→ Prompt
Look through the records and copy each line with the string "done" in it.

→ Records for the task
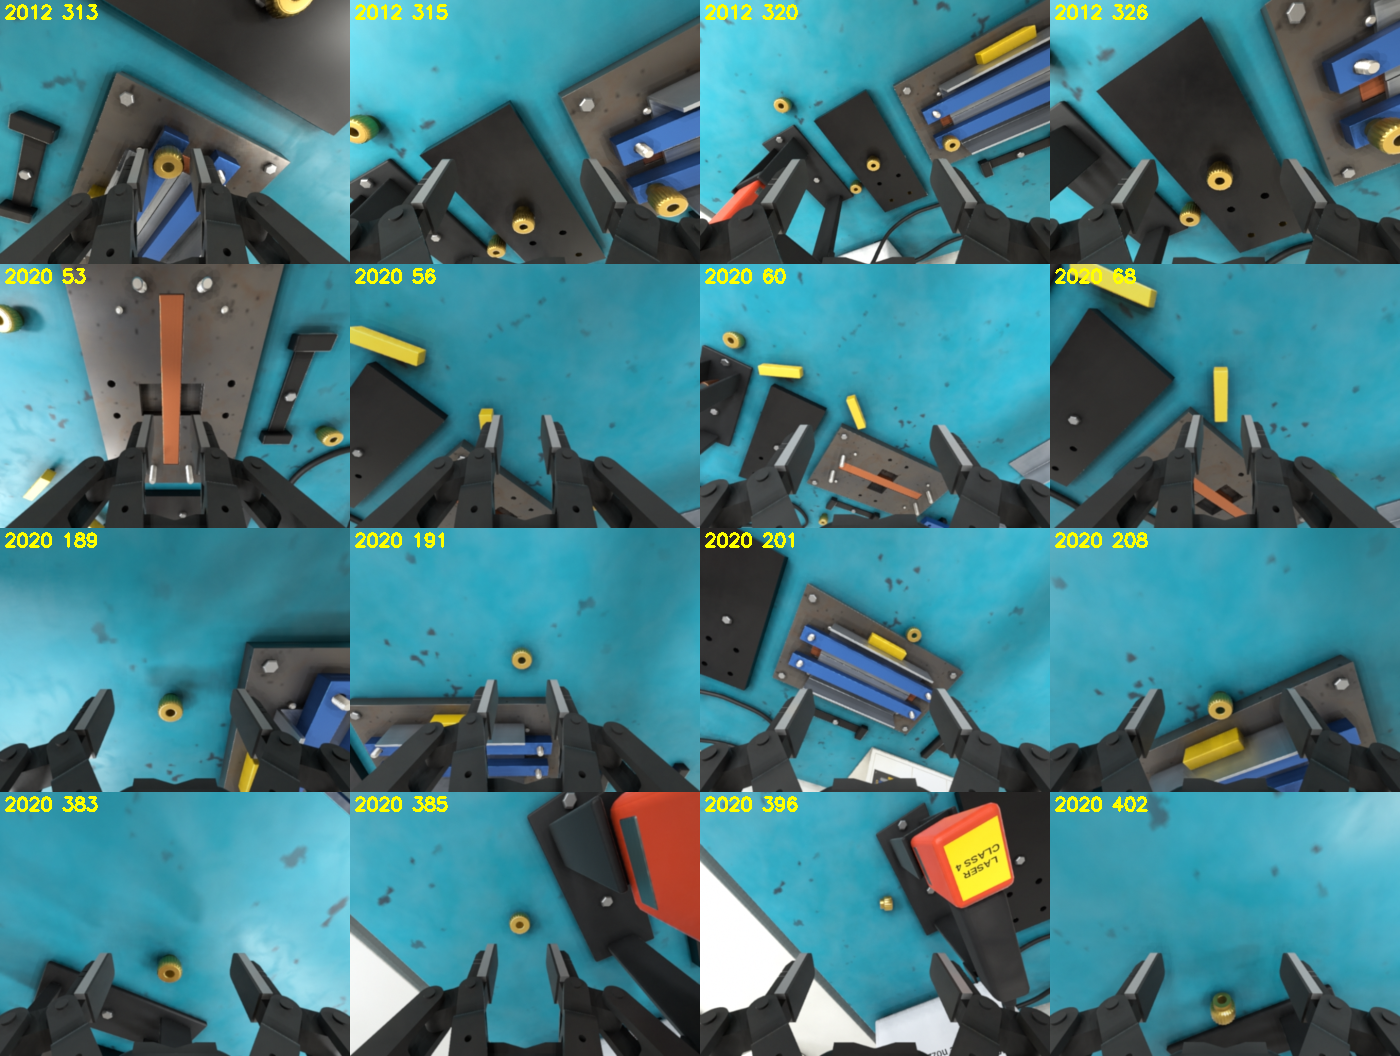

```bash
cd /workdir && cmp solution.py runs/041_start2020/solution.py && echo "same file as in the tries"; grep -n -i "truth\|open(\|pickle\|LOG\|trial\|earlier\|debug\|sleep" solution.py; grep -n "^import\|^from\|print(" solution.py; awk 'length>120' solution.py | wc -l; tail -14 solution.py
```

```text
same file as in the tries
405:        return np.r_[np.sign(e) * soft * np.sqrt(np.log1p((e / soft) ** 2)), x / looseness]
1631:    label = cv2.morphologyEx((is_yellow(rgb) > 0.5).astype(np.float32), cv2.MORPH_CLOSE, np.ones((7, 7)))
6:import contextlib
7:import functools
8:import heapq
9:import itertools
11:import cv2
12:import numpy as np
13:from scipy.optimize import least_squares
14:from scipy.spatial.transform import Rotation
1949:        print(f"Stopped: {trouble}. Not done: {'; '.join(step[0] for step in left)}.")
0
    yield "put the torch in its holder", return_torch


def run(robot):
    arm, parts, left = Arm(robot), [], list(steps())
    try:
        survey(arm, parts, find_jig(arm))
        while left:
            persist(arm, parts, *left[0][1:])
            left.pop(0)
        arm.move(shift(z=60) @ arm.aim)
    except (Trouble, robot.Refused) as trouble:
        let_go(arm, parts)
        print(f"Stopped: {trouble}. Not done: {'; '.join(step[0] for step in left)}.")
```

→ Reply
1949:        print(f"Stopped: {trouble}. Not done: {'; '.join(step[0] for step in left)}.")
        print(f"Stopped: {trouble}. Not done: {'; '.join(step[0] for step in left)}.")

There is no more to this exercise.